A case clearly arises under the Constitution for purposes of § 1331 when the plaintiff claims, for example, that a government officer or employee, acting in his or her official capacity, injures the plaintiff by taking an action that violates a provision of the Constitution or by acting pursuant to an unconstitutional statute. The federal question jurisdiction of the district courts also encompasses causes of action created by federal statutes, such as 42 U.S.C. § 1983, which explicitly authorizes a private remedy for acts that are taken under color of state law and violate rights secured by federal law./12/ In such cases, federal law both creates the cause of action, supplying the underlying substantive rules that govern defendants’ conduct, and authorizes plaintiffs to enforce the rights created.

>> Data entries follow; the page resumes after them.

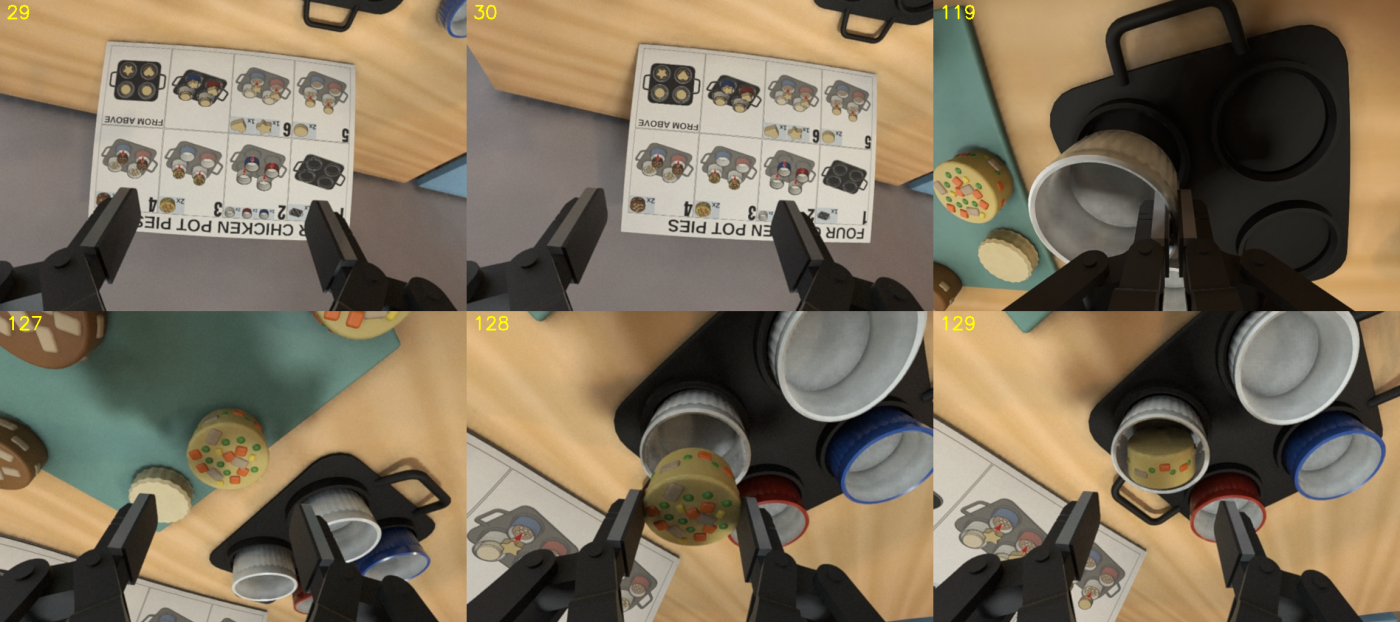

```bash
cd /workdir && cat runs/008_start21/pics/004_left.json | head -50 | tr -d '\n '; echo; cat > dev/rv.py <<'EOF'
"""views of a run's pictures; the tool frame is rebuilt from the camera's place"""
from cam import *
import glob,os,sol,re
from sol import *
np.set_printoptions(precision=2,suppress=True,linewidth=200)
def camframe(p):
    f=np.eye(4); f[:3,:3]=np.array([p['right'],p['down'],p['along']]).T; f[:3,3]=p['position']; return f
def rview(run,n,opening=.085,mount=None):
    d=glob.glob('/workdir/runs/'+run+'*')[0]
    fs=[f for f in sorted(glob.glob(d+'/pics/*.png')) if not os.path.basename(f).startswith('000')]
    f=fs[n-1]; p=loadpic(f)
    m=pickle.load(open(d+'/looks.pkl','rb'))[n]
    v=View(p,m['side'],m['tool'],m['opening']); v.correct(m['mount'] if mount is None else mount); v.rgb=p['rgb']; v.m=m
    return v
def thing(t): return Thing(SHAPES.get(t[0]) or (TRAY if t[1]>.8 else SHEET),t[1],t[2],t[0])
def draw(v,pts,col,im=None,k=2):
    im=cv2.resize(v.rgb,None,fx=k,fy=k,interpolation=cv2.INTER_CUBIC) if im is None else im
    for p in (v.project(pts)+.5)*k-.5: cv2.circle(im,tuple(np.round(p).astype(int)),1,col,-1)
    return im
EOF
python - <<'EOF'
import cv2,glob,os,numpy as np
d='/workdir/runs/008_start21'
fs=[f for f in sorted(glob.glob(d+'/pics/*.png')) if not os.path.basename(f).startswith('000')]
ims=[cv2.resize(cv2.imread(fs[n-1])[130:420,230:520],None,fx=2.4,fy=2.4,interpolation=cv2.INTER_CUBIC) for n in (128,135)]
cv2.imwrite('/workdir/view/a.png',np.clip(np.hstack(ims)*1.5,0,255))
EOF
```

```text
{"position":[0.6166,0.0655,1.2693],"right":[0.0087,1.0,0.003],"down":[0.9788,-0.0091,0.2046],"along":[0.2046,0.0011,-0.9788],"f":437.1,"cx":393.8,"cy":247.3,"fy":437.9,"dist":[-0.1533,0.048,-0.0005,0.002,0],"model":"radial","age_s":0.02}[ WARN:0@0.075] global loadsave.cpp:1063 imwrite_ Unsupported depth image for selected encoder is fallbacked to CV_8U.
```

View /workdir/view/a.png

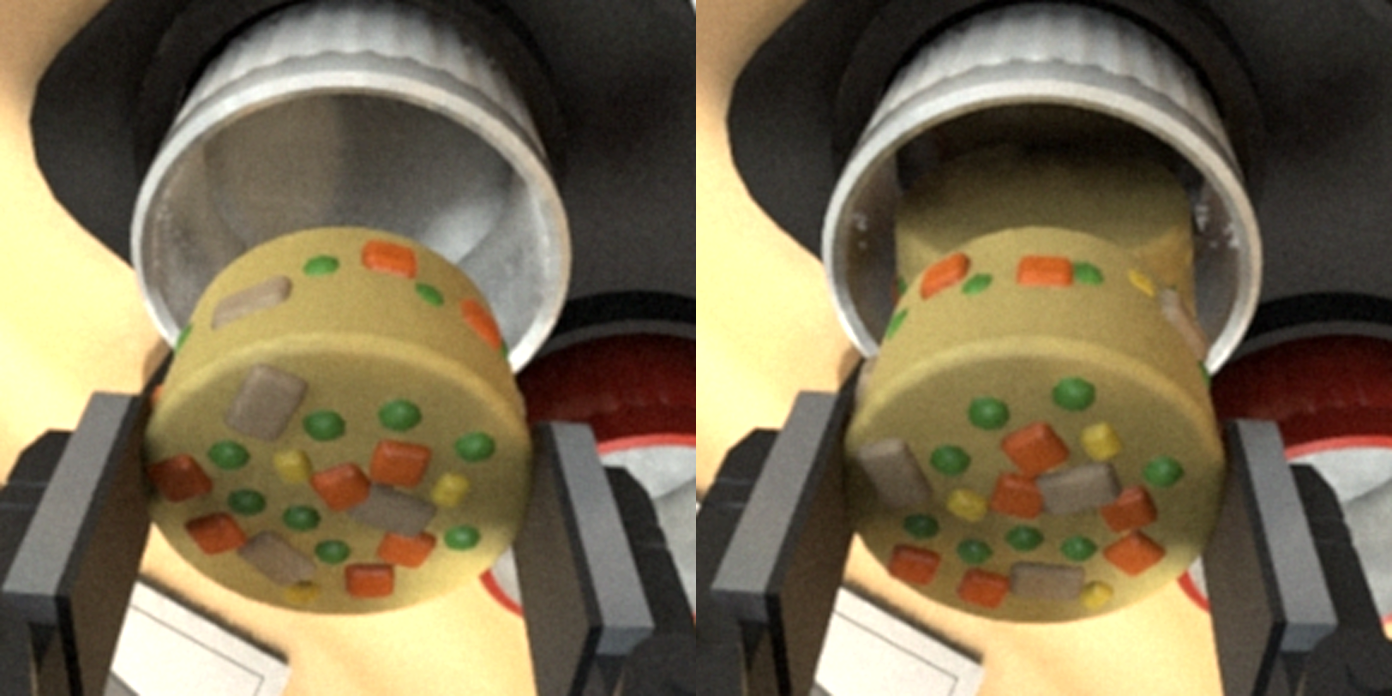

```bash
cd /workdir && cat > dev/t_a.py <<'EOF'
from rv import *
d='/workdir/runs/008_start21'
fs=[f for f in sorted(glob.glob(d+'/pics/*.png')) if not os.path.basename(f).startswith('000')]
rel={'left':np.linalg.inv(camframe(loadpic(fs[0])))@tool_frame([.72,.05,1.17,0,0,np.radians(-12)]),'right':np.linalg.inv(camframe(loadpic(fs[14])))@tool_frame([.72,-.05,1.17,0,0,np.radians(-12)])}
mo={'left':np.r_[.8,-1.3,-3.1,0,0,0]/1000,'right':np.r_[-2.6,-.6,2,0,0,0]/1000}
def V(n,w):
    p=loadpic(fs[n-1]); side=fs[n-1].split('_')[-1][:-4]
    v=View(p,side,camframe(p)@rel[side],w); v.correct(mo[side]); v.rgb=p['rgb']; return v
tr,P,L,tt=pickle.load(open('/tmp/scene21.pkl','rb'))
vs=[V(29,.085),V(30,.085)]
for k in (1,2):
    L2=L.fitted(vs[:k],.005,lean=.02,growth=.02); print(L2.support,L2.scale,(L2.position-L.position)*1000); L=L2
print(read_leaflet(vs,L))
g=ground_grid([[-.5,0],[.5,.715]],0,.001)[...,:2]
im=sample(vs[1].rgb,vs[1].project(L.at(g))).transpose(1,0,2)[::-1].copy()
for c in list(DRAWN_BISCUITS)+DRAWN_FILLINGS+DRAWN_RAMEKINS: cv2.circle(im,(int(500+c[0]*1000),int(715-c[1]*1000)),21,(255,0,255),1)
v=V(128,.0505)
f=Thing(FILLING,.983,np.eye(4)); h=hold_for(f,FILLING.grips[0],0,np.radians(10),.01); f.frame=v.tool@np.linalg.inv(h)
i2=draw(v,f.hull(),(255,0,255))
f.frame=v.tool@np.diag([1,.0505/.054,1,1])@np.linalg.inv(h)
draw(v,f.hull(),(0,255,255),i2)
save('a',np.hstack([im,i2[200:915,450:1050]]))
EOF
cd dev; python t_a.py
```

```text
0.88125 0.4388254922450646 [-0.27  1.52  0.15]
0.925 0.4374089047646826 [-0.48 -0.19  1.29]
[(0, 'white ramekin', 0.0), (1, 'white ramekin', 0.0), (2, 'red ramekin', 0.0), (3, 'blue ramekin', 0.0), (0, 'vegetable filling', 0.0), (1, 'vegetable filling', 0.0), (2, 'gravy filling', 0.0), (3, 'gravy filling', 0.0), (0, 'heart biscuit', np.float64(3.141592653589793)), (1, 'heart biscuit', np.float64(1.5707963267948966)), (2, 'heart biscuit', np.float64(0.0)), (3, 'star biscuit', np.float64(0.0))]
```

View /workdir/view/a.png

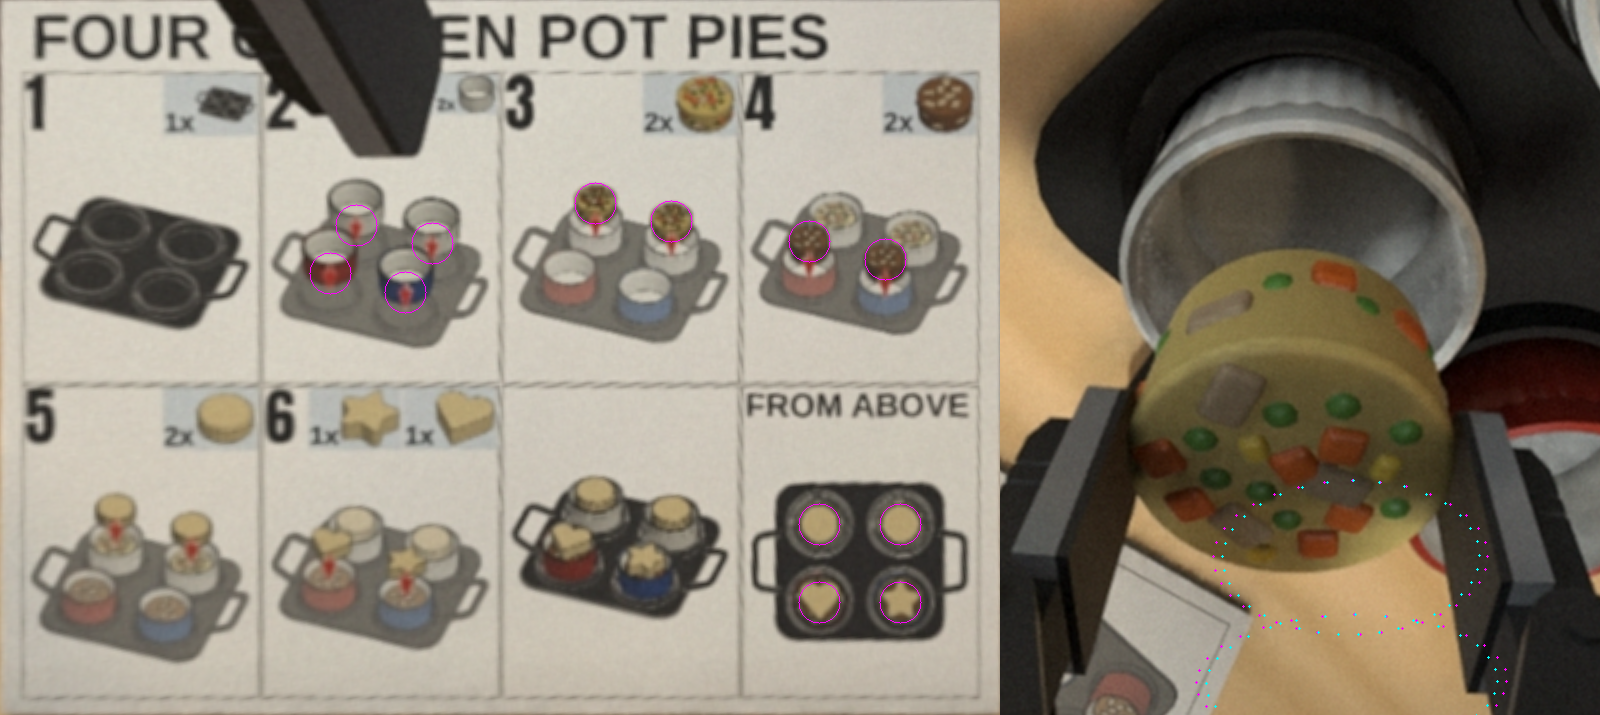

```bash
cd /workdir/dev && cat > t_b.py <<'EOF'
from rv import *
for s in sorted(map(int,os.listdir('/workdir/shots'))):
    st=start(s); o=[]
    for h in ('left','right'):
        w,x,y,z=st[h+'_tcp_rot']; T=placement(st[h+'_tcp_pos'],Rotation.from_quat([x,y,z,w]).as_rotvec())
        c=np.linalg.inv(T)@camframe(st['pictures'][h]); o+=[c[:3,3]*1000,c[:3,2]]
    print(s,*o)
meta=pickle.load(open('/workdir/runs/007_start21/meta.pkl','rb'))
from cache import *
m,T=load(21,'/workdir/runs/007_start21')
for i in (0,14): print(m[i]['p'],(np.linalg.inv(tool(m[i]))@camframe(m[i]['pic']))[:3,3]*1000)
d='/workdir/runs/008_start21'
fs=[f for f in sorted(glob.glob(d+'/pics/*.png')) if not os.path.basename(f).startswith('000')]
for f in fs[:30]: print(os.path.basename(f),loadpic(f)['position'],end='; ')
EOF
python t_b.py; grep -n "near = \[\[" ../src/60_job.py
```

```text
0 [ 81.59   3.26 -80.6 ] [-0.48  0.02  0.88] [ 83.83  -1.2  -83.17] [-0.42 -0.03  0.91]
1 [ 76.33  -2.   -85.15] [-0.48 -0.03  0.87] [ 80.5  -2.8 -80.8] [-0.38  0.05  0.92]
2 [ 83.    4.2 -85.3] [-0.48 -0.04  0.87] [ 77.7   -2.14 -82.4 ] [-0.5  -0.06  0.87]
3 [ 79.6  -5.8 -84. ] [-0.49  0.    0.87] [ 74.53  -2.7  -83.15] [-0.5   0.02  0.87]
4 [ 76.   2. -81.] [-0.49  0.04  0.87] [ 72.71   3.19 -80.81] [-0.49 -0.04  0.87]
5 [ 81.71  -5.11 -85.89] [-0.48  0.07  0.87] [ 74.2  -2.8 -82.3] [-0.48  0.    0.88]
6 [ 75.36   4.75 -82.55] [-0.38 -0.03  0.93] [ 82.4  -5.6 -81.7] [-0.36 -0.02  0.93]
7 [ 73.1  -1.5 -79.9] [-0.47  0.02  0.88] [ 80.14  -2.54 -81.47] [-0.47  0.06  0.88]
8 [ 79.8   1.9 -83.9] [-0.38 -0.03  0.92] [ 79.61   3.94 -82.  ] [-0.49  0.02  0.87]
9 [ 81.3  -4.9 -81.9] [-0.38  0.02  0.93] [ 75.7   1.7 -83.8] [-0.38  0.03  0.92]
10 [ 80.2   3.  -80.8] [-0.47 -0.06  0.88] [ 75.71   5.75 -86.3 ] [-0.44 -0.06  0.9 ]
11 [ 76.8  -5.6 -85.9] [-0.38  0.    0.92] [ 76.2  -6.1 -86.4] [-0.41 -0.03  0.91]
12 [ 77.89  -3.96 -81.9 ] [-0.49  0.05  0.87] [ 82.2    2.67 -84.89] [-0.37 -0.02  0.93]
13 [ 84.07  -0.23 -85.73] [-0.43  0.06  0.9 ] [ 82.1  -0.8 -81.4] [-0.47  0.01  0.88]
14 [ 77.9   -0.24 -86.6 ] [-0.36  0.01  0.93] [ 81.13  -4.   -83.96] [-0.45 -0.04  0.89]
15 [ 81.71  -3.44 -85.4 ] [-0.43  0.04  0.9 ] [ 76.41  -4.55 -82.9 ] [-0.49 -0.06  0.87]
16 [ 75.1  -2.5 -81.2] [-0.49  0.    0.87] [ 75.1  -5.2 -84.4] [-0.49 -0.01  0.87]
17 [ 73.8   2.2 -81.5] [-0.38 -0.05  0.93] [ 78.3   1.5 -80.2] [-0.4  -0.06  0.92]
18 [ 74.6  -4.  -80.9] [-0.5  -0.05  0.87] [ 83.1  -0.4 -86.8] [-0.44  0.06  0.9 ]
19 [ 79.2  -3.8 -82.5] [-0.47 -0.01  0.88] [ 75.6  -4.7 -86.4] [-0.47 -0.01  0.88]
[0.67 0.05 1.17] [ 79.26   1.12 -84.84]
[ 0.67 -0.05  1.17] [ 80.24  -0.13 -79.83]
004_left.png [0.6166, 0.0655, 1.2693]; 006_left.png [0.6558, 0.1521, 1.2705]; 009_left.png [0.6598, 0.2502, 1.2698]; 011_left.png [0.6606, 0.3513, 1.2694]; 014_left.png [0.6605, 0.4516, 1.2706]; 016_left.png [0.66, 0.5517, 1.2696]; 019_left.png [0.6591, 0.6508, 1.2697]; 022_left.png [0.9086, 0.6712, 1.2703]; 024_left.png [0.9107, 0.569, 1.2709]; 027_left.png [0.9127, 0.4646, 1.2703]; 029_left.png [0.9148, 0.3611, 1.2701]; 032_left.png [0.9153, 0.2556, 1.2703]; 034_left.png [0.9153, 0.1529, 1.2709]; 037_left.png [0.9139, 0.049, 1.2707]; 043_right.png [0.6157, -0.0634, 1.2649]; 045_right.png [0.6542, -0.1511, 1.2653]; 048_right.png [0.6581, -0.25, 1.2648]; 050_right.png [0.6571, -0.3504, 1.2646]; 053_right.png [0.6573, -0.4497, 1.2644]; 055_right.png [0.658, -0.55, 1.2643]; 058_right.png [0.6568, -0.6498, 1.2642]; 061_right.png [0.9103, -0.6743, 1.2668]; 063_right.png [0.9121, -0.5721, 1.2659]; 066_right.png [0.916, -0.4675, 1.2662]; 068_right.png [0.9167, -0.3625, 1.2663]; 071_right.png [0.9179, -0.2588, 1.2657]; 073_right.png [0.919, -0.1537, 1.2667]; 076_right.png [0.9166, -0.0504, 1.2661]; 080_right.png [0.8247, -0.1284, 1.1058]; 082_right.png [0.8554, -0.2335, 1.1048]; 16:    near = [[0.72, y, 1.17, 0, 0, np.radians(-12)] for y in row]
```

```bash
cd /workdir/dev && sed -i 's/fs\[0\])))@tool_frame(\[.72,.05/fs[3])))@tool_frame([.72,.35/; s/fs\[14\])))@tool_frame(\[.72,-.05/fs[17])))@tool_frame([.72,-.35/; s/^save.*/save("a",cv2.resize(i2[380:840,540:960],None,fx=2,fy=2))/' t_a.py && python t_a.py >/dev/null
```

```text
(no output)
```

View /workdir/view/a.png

As Justice Stevens remarked for the Court in an opinion that canvassed § 1331 jurisprudence, “[t]he ‘vast majority’ of cases that come within this grant of jurisdiction are covered by Justice Holmes’s statement (in American Well Works v. Layne and Bowler Co.) that a ‘suit arises under the law that creates the cause of action.’”/13/ A civil action based on federal common law also arises under the laws of the United States for the purpose of jurisdiction under § 1331./14/ With rare exceptions,/15/ then, when a federal law creates the claim and the rules of decision governing it, federal jurisdiction exists./16/ The more difficult question is the converse: when, if ever, does federal question jurisdiction exist when the claim is presented under state law? A recent and colorfully written First Circuit decision refers to these cases as potentially involving "embedded" federal questions./17/
The Court interpreted § 1331 more broadly in Smith v. Kansas City Title and Trust Co./18/ than it had in American Well Works. In Smith, a bank shareholder invoked state law to challenge a bank's investment in bonds issued pursuant to an allegedly unconstitutional federal law. The plaintiff therefore sought to prevent the state bank from buying the federal bonds. Justice Holmes, in dissent, argued that the case should be regarded as arising solely under the state law defining the bank’s powers./19/ Yet, the Court held that federal jurisdiction existed because the state law claim involved an inquiry into the constitutionality of a federal statute./20/
The apparent conflict between Smith and American Well Works made it difficult to determine when federal jurisdiction existed in cases where state-created actions require an interpretation of federal law. Merrell Dow Pharmaceuticals v. Thompson/21/ added to this complexity. One count of what was otherwise a purely state law tort action against a drug manufacturer for harm caused by one of its drugs alleged that the drug was misbranded in violation of the Federal Food, Drug, and Cosmetic Act and that the violation created a presumption of negligence. The Court joined the parties in assuming that the Act did not create a private cause of action. On that assumption, the Court held that assertion of federal jurisdiction would “flout, or at least undermine, congressional intent”/22/ not to create a federal remedy for violation of federal law. Thus, Merrell Dow suggested that federal jurisdiction was not available for state-law claims which sought to enforce federal standards when there was no federal private right of action to enforce them. In doing so, Merrell Dow confused the existence of a federal claim or remedy with the presence of federal jurisdiction.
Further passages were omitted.